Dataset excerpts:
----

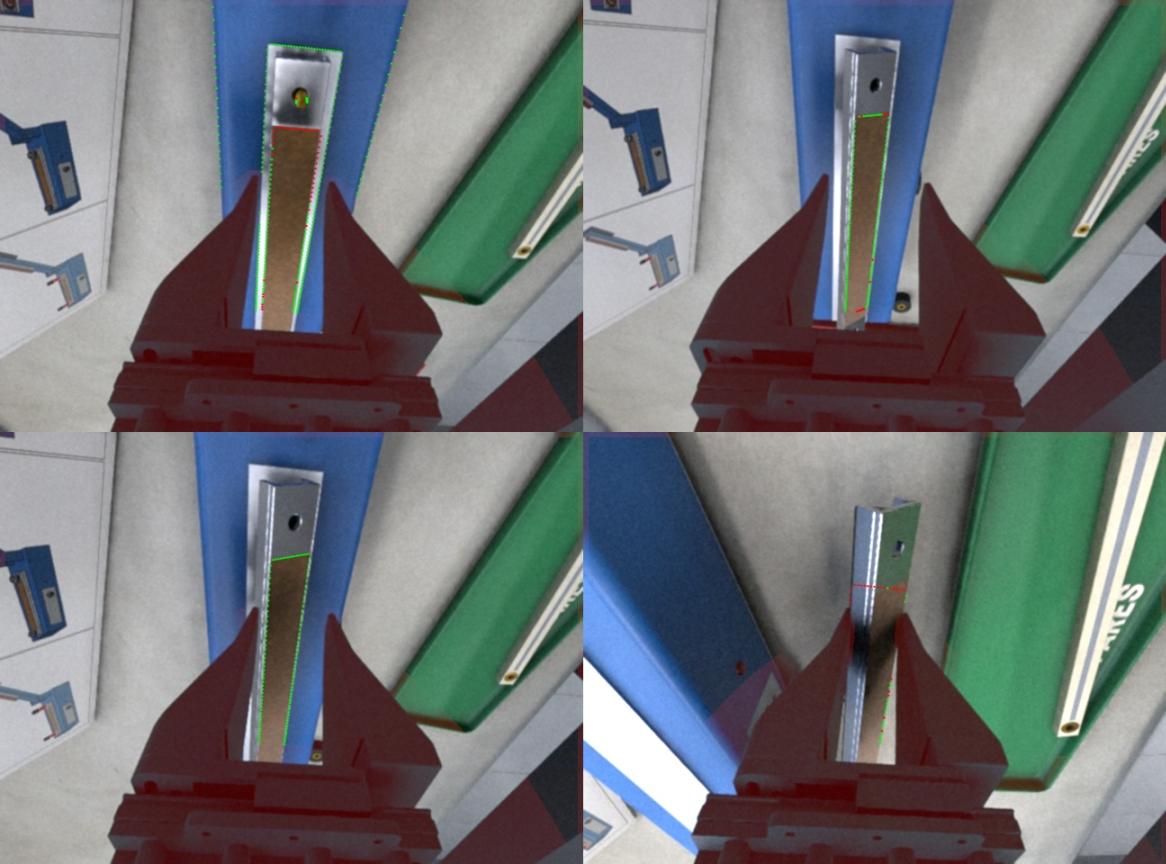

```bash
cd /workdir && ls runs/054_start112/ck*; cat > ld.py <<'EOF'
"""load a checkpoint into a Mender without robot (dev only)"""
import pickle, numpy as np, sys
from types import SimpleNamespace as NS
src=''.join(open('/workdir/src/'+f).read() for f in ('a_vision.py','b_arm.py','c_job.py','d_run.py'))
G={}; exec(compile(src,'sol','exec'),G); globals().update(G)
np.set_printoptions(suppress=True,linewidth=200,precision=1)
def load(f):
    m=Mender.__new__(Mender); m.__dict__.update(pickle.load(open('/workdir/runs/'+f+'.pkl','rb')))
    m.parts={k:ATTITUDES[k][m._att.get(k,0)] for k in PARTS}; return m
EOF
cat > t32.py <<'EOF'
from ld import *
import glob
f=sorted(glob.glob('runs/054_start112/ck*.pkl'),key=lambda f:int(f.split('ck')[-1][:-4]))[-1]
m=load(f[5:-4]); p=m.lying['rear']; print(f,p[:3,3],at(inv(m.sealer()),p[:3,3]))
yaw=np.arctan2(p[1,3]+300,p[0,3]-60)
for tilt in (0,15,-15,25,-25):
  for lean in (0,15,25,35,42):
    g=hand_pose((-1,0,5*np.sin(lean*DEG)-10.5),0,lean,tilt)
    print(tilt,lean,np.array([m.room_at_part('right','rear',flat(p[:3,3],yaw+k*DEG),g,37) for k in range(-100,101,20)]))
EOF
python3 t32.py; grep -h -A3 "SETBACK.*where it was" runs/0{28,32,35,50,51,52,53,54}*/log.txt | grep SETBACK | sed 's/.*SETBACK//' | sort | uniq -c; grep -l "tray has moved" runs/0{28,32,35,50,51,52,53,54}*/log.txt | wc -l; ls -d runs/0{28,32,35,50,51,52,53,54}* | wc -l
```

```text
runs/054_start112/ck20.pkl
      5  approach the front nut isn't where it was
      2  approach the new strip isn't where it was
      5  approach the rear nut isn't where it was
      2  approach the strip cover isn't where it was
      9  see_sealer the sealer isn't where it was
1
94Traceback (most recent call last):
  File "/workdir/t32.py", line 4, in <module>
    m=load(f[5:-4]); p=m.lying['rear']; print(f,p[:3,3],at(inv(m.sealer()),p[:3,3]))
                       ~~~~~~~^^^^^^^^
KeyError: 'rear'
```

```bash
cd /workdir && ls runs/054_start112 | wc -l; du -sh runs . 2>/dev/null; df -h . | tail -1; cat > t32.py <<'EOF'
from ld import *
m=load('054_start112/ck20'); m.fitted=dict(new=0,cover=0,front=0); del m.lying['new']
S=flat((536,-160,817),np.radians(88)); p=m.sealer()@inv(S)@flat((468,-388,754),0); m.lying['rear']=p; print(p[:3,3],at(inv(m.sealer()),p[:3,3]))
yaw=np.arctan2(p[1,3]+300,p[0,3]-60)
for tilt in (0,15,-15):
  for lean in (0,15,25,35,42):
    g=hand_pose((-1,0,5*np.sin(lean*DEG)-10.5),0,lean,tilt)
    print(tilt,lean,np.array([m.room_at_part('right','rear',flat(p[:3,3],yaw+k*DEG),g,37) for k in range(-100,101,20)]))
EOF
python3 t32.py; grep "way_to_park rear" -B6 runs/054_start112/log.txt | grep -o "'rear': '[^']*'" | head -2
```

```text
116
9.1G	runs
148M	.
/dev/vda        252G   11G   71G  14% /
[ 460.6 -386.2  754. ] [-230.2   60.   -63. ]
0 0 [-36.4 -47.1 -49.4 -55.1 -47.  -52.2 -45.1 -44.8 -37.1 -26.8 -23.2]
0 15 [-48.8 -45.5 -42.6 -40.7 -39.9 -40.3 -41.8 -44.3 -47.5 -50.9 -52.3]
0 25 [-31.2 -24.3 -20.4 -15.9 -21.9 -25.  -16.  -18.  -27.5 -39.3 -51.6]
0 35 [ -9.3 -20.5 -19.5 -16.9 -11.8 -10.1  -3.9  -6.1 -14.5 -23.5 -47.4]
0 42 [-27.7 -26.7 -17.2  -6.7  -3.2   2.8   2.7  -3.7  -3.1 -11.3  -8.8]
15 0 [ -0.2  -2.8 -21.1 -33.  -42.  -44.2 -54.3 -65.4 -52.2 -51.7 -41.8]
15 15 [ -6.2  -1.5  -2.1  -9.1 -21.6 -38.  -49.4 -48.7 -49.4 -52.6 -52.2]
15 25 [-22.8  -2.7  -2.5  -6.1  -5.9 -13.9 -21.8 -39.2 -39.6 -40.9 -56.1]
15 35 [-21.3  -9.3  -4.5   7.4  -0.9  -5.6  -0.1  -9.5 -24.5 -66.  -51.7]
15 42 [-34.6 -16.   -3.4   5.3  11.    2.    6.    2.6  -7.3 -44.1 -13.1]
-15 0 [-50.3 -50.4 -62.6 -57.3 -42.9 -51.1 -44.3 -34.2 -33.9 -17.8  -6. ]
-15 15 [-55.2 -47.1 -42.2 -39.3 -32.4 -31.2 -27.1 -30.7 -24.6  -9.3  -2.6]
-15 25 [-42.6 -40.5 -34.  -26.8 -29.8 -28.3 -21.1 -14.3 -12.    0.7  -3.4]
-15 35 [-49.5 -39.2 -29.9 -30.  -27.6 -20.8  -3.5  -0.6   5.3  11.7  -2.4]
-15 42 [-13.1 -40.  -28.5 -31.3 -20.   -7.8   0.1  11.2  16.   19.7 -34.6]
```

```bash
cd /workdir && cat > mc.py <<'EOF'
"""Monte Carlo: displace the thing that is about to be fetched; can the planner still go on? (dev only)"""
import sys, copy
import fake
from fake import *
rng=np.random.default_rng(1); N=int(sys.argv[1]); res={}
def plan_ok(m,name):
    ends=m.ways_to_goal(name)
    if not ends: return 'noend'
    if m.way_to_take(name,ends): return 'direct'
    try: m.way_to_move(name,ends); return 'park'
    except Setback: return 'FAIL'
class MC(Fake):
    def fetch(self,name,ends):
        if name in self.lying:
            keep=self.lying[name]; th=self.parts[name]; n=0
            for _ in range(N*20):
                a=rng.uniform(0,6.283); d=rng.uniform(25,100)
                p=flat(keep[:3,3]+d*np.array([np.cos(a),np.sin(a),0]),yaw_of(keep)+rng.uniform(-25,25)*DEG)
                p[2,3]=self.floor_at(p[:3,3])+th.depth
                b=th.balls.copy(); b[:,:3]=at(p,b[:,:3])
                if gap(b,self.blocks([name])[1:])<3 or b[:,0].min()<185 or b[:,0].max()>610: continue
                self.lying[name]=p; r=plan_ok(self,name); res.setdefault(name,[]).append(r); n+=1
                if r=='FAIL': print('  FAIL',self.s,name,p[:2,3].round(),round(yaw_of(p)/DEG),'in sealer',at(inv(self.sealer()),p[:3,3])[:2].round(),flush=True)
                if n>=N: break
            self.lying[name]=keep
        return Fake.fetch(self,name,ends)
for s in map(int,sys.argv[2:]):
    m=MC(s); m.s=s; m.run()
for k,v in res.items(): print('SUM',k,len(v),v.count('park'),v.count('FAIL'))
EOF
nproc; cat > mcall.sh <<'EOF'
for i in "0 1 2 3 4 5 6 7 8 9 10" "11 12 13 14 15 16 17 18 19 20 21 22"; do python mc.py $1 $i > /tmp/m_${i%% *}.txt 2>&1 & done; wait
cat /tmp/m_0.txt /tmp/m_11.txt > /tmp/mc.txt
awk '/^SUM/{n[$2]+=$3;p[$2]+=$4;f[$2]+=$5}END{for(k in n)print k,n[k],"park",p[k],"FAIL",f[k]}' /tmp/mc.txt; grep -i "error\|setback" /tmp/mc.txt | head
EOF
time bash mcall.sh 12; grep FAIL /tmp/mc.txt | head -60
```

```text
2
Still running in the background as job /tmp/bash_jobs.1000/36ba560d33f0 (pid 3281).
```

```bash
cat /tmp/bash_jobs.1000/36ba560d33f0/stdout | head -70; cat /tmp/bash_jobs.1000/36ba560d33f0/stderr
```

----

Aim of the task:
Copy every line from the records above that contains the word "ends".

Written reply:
    ends=m.ways_to_goal(name)
    if not ends: return 'noend'
    if m.way_to_take(name,ends): return 'direct'
    try: m.way_to_move(name,ends); return 'park'
    def fetch(self,name,ends):
        return Fake.fetch(self,name,ends)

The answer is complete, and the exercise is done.